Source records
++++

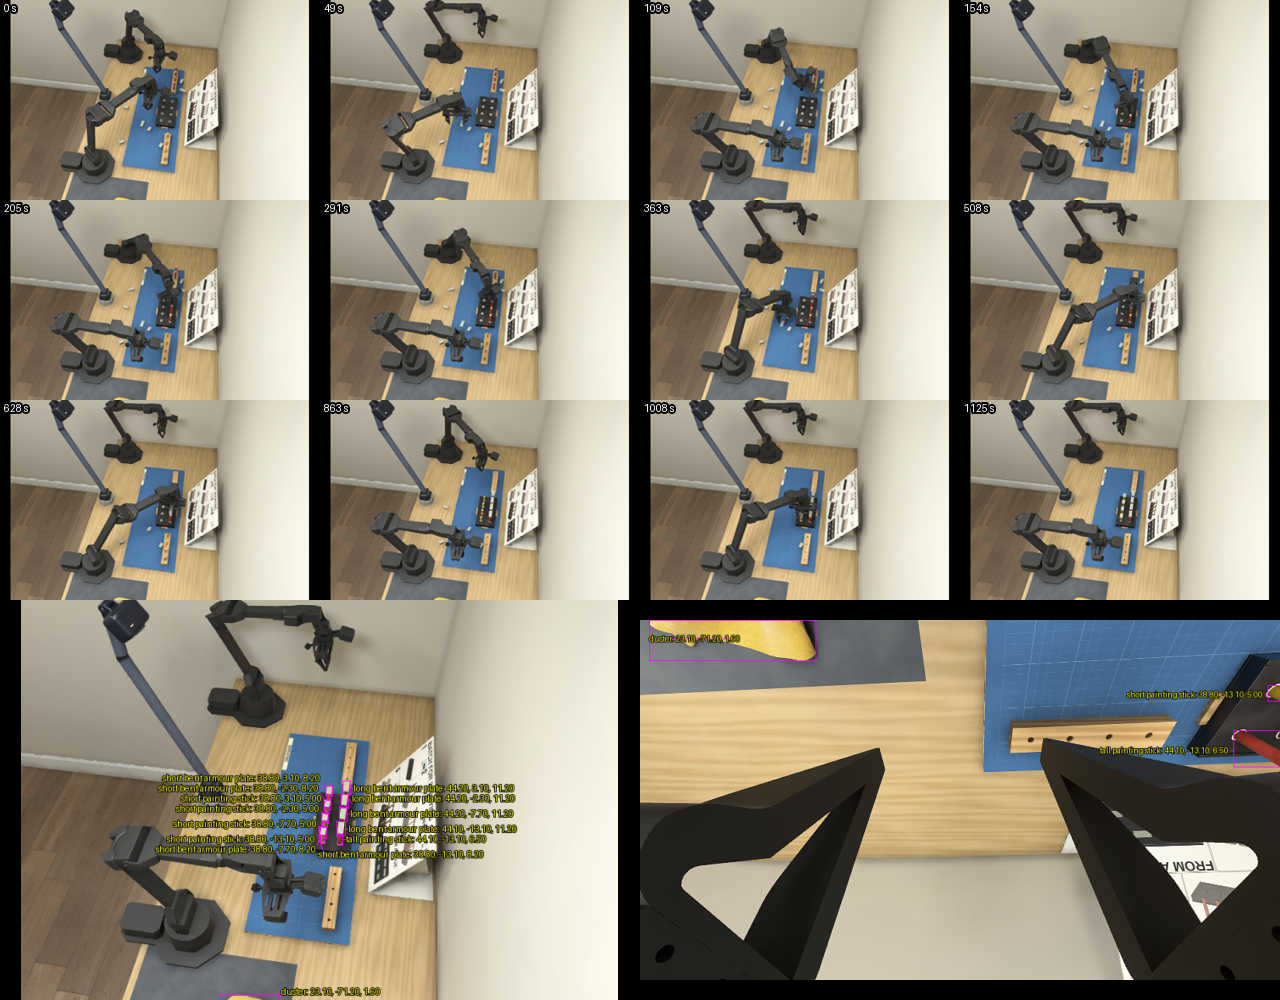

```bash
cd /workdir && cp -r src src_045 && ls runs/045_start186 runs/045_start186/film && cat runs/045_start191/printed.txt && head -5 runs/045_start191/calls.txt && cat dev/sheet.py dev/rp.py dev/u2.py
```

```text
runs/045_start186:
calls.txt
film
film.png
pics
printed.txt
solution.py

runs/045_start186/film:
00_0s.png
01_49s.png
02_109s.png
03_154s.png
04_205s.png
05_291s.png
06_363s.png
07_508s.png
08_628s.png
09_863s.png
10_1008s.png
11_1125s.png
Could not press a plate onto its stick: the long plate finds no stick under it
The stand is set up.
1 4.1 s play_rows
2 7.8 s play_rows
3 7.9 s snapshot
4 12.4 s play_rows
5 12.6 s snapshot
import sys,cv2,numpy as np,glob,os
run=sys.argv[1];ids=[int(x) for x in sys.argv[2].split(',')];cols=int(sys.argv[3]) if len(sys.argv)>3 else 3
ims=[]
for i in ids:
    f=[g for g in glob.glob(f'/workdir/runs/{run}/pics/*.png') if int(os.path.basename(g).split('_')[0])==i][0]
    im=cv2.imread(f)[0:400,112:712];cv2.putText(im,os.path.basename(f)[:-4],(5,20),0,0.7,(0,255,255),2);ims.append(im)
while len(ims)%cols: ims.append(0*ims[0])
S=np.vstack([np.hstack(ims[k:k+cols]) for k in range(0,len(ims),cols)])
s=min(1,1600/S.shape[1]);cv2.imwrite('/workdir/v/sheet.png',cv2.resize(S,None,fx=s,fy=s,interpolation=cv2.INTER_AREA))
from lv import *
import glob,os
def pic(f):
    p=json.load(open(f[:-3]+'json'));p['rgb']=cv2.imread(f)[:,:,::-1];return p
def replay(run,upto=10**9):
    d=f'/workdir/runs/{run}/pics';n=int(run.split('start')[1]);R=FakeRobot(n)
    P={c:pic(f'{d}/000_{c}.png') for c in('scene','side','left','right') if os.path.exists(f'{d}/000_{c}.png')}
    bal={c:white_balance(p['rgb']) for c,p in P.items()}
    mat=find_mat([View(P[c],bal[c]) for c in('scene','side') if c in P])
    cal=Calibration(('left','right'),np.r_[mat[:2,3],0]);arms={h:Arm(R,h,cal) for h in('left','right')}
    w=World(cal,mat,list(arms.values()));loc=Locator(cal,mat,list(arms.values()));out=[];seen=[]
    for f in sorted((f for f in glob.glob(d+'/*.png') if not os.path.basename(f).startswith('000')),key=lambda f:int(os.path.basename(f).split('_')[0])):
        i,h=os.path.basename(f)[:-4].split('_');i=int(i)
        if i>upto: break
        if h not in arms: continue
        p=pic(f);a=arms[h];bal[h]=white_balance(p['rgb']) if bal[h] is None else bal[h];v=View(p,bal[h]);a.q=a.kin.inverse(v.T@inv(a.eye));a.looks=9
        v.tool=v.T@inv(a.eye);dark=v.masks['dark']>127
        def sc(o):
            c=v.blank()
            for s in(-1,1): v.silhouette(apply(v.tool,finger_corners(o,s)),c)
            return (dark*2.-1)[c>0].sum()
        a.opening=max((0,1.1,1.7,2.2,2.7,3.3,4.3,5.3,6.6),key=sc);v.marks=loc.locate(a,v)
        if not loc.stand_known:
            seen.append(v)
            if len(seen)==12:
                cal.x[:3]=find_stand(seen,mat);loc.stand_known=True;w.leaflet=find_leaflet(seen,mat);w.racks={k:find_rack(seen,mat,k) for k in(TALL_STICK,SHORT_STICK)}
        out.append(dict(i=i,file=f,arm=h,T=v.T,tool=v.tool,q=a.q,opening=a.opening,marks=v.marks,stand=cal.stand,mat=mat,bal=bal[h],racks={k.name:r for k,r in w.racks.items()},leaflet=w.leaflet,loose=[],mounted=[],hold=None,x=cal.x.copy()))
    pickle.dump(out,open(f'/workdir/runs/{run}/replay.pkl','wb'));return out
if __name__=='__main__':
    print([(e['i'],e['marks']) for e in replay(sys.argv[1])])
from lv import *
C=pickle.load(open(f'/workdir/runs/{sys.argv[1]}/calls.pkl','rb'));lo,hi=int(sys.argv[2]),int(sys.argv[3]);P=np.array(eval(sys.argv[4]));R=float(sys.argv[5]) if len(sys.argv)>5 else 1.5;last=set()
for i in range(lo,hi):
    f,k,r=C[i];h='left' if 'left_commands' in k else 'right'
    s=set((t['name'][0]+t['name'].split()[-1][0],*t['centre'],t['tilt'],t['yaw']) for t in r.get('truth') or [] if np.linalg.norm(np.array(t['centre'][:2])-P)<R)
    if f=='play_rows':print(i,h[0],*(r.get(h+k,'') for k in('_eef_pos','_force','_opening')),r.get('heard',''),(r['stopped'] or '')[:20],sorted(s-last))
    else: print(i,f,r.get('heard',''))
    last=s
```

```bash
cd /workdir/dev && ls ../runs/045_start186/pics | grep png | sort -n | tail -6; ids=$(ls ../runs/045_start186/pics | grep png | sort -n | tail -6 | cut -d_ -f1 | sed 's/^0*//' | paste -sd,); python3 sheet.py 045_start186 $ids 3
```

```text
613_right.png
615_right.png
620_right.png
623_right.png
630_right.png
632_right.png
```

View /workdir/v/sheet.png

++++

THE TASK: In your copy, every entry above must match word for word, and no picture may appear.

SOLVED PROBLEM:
```bash
cd /workdir && cp -r src src_045 && ls runs/045_start186 runs/045_start186/film && cat runs/045_start191/printed.txt && head -5 runs/045_start191/calls.txt && cat dev/sheet.py dev/rp.py dev/u2.py
```

```text
runs/045_start186:
calls.txt
film
film.png
pics
printed.txt
solution.py

runs/045_start186/film:
00_0s.png
01_49s.png
02_109s.png
03_154s.png
04_205s.png
05_291s.png
06_363s.png
07_508s.png
08_628s.png
09_863s.png
10_1008s.png
11_1125s.png
Could not press a plate onto its stick: the long plate finds no stick under it
The stand is set up.
1 4.1 s play_rows
2 7.8 s play_rows
3 7.9 s snapshot
4 12.4 s play_rows
5 12.6 s snapshot
import sys,cv2,numpy as np,glob,os
run=sys.argv[1];ids=[int(x) for x in sys.argv[2].split(',')];cols=int(sys.argv[3]) if len(sys.argv)>3 else 3
ims=[]
for i in ids:
    f=[g for g in glob.glob(f'/workdir/runs/{run}/pics/*.png') if int(os.path.basename(g).split('_')[0])==i][0]
    im=cv2.imread(f)[0:400,112:712];cv2.putText(im,os.path.basename(f)[:-4],(5,20),0,0.7,(0,255,255),2);ims.append(im)
while len(ims)%cols: ims.append(0*ims[0])
S=np.vstack([np.hstack(ims[k:k+cols]) for k in range(0,len(ims),cols)])
s=min(1,1600/S.shape[1]);cv2.imwrite('/workdir/v/sheet.png',cv2.resize(S,None,fx=s,fy=s,interpolation=cv2.INTER_AREA))
from lv import *
import glob,os
def pic(f):
    p=json.load(open(f[:-3]+'json'));p['rgb']=cv2.imread(f)[:,:,::-1];return p
def replay(run,upto=10**9):
    d=f'/workdir/runs/{run}/pics';n=int(run.split('start')[1]);R=FakeRobot(n)
    P={c:pic(f'{d}/000_{c}.png') for c in('scene','side','left','right') if os.path.exists(f'{d}/000_{c}.png')}
    bal={c:white_balance(p['rgb']) for c,p in P.items()}
    mat=find_mat([View(P[c],bal[c]) for c in('scene','side') if c in P])
    cal=Calibration(('left','right'),np.r_[mat[:2,3],0]);arms={h:Arm(R,h,cal) for h in('left','right')}
    w=World(cal,mat,list(arms.values()));loc=Locator(cal,mat,list(arms.values()));out=[];seen=[]
    for f in sorted((f for f in glob.glob(d+'/*.png') if not os.path.basename(f).startswith('000')),key=lambda f:int(os.path.basename(f).split('_')[0])):
        i,h=os.path.basename(f)[:-4].split('_');i=int(i)
        if i>upto: break
        if h not in arms: continue
        p=pic(f);a=arms[h];bal[h]=white_balance(p['rgb']) if bal[h] is None else bal[h];v=View(p,bal[h]);a.q=a.kin.inverse(v.T@inv(a.eye));a.looks=9
        v.tool=v.T@inv(a.eye);dark=v.masks['dark']>127
        def sc(o):
            c=v.blank()
            for s in(-1,1): v.silhouette(apply(v.tool,finger_corners(o,s)),c)
            return (dark*2.-1)[c>0].sum()
        a.opening=max((0,1.1,1.7,2.2,2.7,3.3,4.3,5.3,6.6),key=sc);v.marks=loc.locate(a,v)
        if not loc.stand_known:
            seen.append(v)
            if len(seen)==12:
                cal.x[:3]=find_stand(seen,mat);loc.stand_known=True;w.leaflet=find_leaflet(seen,mat);w.racks={k:find_rack(seen,mat,k) for k in(TALL_STICK,SHORT_STICK)}
        out.append(dict(i=i,file=f,arm=h,T=v.T,tool=v.tool,q=a.q,opening=a.opening,marks=v.marks,stand=cal.stand,mat=mat,bal=bal[h],racks={k.name:r for k,r in w.racks.items()},leaflet=w.leaflet,loose=[],mounted=[],hold=None,x=cal.x.copy()))
    pickle.dump(out,open(f'/workdir/runs/{run}/replay.pkl','wb'));return out
if __name__=='__main__':
    print([(e['i'],e['marks']) for e in replay(sys.argv[1])])
from lv import *
C=pickle.load(open(f'/workdir/runs/{sys.argv[1]}/calls.pkl','rb'));lo,hi=int(sys.argv[2]),int(sys.argv[3]);P=np.array(eval(sys.argv[4]));R=float(sys.argv[5]) if len(sys.argv)>5 else 1.5;last=set()
for i in range(lo,hi):
    f,k,r=C[i];h='left' if 'left_commands' in k else 'right'
    s=set((t['name'][0]+t['name'].split()[-1][0],*t['centre'],t['tilt'],t['yaw']) for t in r.get('truth') or [] if np.linalg.norm(np.array(t['centre'][:2])-P)<R)
    if f=='play_rows':print(i,h[0],*(r.get(h+k,'') for k in('_eef_pos','_force','_opening')),r.get('heard',''),(r['stopped'] or '')[:20],sorted(s-last))
    else: print(i,f,r.get('heard',''))
    last=s
```

```bash
cd /workdir/dev && ls ../runs/045_start186/pics | grep png | sort -n | tail -6; ids=$(ls ../runs/045_start186/pics | grep png | sort -n | tail -6 | cut -d_ -f1 | sed 's/^0*//' | paste -sd,); python3 sheet.py 045_start186 $ids 3
```

```text
613_right.png
615_right.png
620_right.png
623_right.png
630_right.png
632_right.png
```

View /workdir/v/sheet.png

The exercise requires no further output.